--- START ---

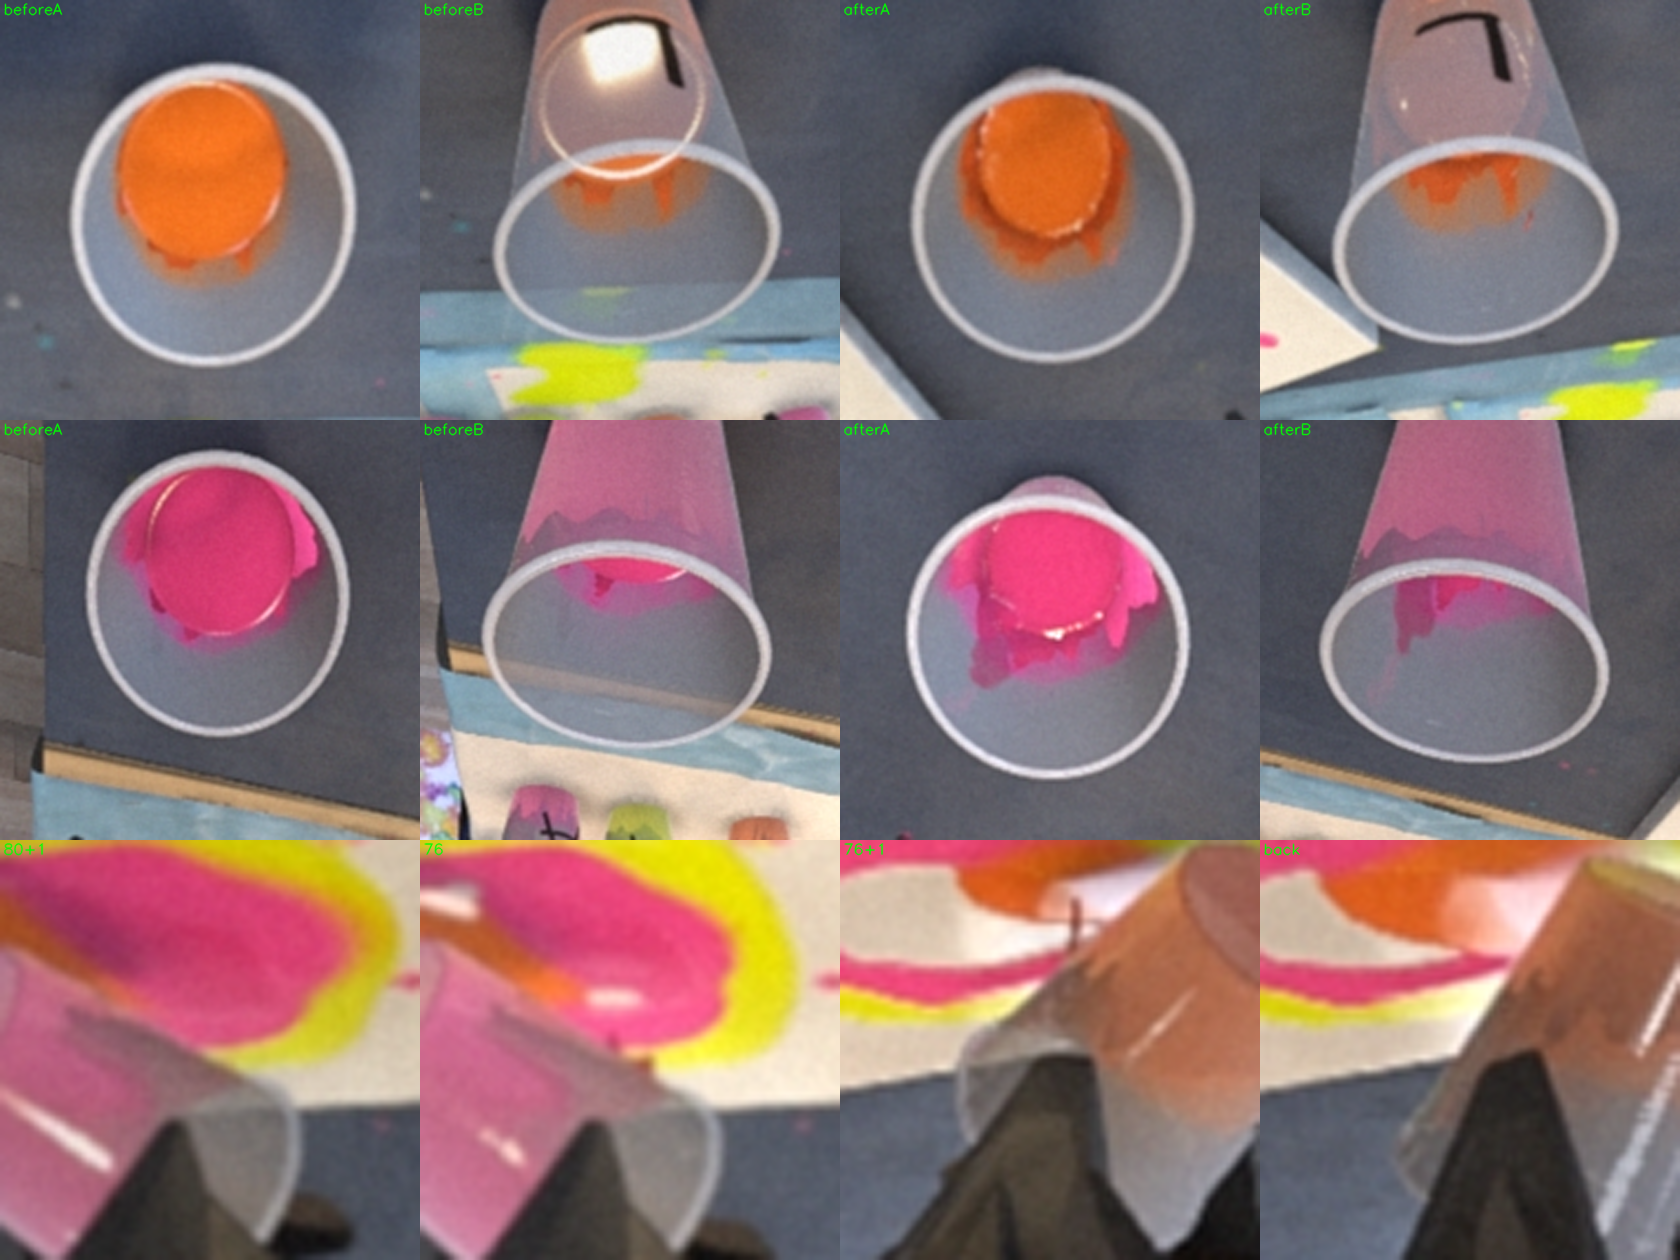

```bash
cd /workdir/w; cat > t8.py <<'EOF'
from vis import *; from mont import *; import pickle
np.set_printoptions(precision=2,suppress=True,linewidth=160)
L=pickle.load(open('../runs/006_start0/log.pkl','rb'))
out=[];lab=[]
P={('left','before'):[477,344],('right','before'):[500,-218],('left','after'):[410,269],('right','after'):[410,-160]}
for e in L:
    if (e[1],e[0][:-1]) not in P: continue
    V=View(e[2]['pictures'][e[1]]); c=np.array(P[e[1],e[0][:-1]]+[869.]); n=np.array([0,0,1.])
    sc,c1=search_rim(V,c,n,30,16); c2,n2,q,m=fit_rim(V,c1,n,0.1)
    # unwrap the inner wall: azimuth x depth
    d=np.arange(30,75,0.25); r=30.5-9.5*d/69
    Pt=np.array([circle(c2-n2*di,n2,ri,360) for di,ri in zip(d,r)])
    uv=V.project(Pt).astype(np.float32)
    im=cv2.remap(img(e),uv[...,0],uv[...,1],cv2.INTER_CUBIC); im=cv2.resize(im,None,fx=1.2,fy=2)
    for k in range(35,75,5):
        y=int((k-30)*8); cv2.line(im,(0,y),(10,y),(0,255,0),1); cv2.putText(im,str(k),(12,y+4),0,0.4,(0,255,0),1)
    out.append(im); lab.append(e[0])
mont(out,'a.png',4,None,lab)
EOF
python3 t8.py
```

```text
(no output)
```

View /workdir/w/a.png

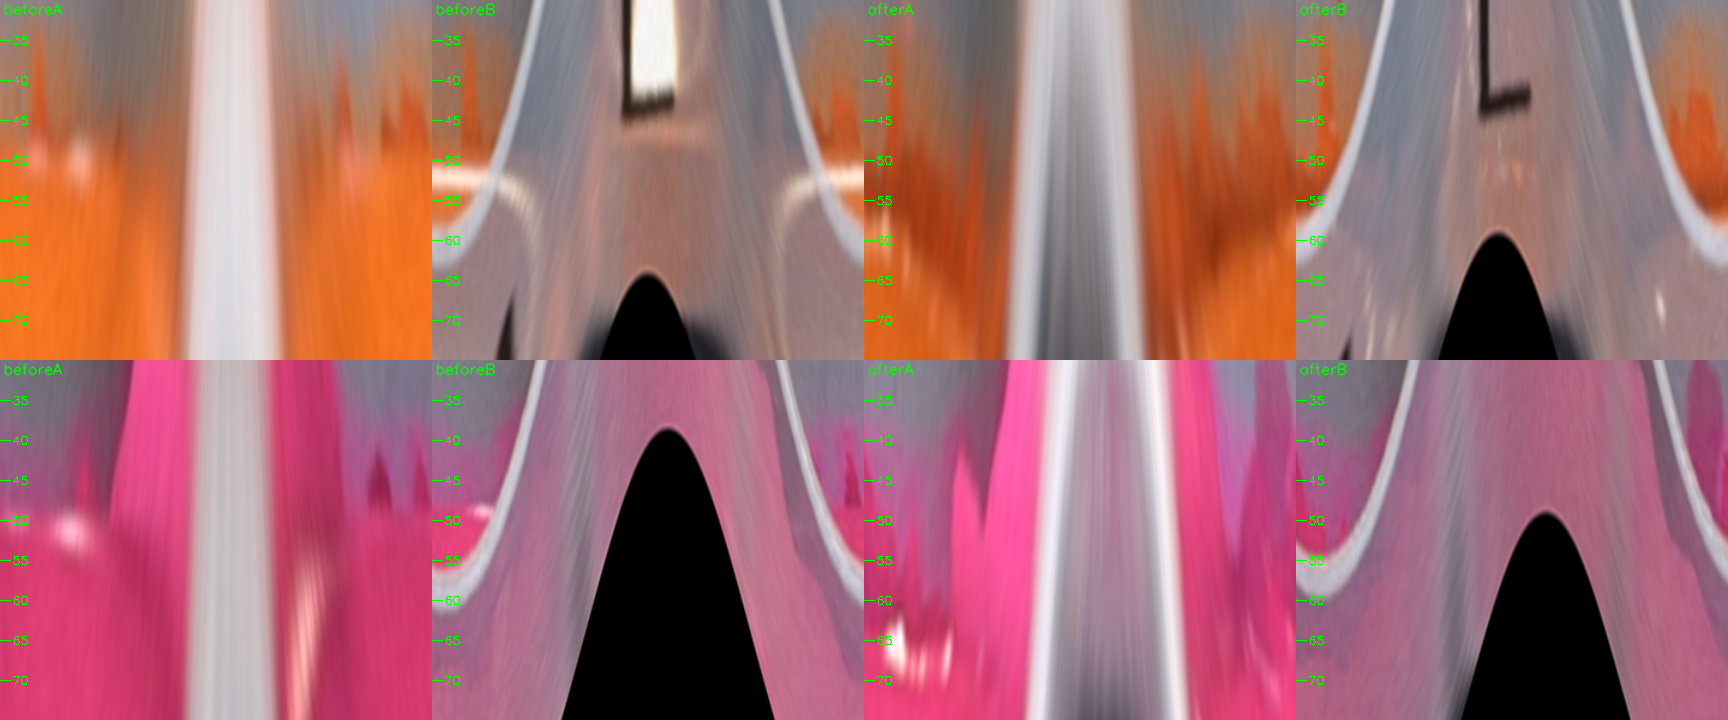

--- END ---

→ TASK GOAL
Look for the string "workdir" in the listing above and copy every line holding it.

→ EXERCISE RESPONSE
cd /workdir/w; cat > t8.py <<'EOF'
View /workdir/w/a.png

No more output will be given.